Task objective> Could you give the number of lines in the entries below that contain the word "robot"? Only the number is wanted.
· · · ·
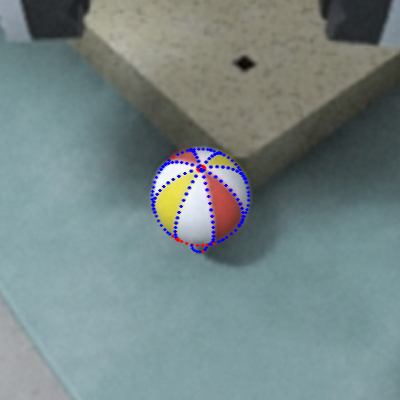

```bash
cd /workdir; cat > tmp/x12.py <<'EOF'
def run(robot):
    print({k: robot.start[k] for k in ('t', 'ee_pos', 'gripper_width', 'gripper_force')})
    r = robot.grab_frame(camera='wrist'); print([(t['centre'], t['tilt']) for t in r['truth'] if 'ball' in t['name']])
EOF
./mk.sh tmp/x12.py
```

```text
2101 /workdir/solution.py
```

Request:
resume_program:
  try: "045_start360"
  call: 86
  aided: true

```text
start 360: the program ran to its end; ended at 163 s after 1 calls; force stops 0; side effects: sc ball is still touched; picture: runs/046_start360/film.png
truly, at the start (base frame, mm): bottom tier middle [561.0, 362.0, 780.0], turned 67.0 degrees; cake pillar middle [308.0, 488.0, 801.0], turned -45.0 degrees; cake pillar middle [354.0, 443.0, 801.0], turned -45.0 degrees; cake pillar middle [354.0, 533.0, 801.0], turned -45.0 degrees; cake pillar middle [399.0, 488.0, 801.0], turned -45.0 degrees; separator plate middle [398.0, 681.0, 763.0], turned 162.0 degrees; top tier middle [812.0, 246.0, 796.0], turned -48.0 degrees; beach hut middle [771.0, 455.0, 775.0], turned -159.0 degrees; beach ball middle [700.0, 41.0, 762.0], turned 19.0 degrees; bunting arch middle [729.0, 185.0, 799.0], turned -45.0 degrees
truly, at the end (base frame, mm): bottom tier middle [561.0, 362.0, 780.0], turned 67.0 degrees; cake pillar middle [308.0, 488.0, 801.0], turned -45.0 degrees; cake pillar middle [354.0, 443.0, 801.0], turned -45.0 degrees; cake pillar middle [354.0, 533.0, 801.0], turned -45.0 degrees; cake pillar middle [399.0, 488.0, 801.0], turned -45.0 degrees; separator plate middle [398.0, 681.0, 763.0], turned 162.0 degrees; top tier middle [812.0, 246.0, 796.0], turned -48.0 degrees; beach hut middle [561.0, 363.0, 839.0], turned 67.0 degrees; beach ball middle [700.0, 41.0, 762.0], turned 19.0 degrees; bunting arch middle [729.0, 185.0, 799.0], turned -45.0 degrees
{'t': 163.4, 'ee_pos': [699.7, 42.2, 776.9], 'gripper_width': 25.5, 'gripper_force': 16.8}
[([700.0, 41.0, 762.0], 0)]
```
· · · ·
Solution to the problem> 3